Thursday, March 24, 2011

The Rain.

The rain always reminds me of Napa, California. The last year that I lived in Napa as a kid was during the flood of '86. It was a pretty crazy flood and I remember witnessing none of it. But I do remember the sound and the smell of rain. It reminds me of being small and not afraid, not safe but unaware of how unsafe I was. You always think that your life is the standard that most people's lives are modeled after until you begin to witness firsthand that it isn't so. So for a few years, until I went to Headstart and then kindergarten I lived a normal life. It may not be anyone else' version of normal, but until I knew better it was mine. And so I was happy.

The sound of rain makes me nostalgic for that feeling. Of my mother singing to us, of sneaking into the neighbor's backyard to play with their puppies, or camping in our backyard in a tent with a flashlight and a tube of cookie dough with my sisters. Being in the country visiting my grandparents and getting a foxtail stuck in my ear. I think they had to take me to a vet get it out. Climbing a tree in the backyard only to realize that I was afraid of heights. I was so afraid that all I could do was stay still until my grandma climbed up to get me out.
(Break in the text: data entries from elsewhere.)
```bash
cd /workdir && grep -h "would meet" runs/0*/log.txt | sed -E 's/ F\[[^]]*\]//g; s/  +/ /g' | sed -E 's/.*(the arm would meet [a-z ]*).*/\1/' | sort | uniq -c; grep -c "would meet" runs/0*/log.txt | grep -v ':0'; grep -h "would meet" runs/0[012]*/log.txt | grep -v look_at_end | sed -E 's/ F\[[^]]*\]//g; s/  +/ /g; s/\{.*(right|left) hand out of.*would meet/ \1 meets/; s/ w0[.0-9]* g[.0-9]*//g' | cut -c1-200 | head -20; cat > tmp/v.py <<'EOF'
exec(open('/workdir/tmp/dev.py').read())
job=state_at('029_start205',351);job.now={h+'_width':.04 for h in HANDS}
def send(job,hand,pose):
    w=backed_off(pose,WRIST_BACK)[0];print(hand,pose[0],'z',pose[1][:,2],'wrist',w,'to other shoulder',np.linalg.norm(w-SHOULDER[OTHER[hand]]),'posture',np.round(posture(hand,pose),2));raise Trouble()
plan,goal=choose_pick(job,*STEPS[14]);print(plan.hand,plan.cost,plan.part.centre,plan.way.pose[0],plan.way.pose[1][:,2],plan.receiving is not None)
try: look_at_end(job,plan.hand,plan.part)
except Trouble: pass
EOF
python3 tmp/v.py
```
She refused to ever babysit me again, poor lady. There are so many tiny memory clips that run through my mind, of grilled cheese  sandwiches we got up early and made so we could give our parents breakfast in bed. Eating peach Quaker Oatmeal and mimicking the commercial saying "Peachy Keen!" as I grinned like I thought the actress did.

There is SO much there that I played over and over again in the years after I was separated from them for good. I hung on to these memories so I would never be alone because I knew at one time someone loved me like that and one day we would be together again. The scene with the song 'Somewhere Out There' from "An American Tale" was a song I loved because it was so similar to how I felt with my memories. The scene from "Dumbo" when the mother cradled Dumbo in her trunk through the bars of her cell as she sang to him always made me ache because I knew what that situation felt like. I felt like I lived in a strange limbo after I was with my adoptive mother. I had a new family but I had a heart full of the family I felt like I had been stolen from. There was a lot of frustration in the relationship with my adopted mother stemming from the loyalties I had for my biological family. She was supportive of my love for them at first but I think she had the expectation that it would fade. And it didn't.

I can see now how it must have been painful for her to compete with the memory of a woman that couldn't take care of me, didn't protect me. But even now as I picture my biological mom with short, curly brown hair and a face that looks so much like mine it makes me long for her. Not her now, but what she was then. My safe place. When I was a teenager and life continued to get more and more complicated I would close my eyes and imagine I was small and in her arms. I would drink Sleepy Time tea because she used to give that to us a bedtime. The smell of that tea makes me feel a fragile kind of peacefulness.

The last time I saw V (biological mom) was right before we moved to Ellensburg when I was 13. We met at Chuck E. Cheese. My 16 year old sister Heather and her were saying goodbye to me. Heather was 3 months pregnant with my nephew Dylan and she was excited. It was surreal, I didn't really know them, they had become almost god-like to me in the 7 years since I had been placed with my adoptive mom. Her hair had turned gray and I felt that same craving for them but barely recognized them. And then it was goodbye for the next 5 years.

I think missing them only became worse, only got stronger. As the life with my mom went downhill I idealized their memories even more. It was a means to survive, a reason to have hope and keep pushing because I knew that as soon as I was 18 I would return to my 'real' life and they would be there with open arms awaiting for their prodigal daughter to return home. So I wrote. For years and years I filled notebooks with poems and then songs. Everything came out of me and on paper it became something tangible and real to keep me company. I sang. I found that when I felt trapped in a situation I could sing or close my eyes and 'play' music in my head. Words and music became an insulation for me against the world. I knew from the first time I remember singing in kindergarten thinking that this was it, this was what I was going to do with my life. I was going to be a singer. And through the rest of my life growing up that was what I worked towards. Writing songs, performing in talent shows and choirs. I think that was the only thing that got me though all of those years.

It was a shock to me the first time I realized that it might not happen. My whole life was based on this dream and it hit me when I was strung out, thinking I was going to be a junky for the rest of my life. It was such a radical concept to me that it actually took the air out my lungs. I don't know when I laid it to rest completely, got over the fact that that dream wasn't one that I was going to live out but at some point I did. Now when I think about it, it's with a kind of disconnect and really no feeling of loss. It really did get me through most of my childhood and in to adulthood. I'd say that it was a very well lived dream based on that alone.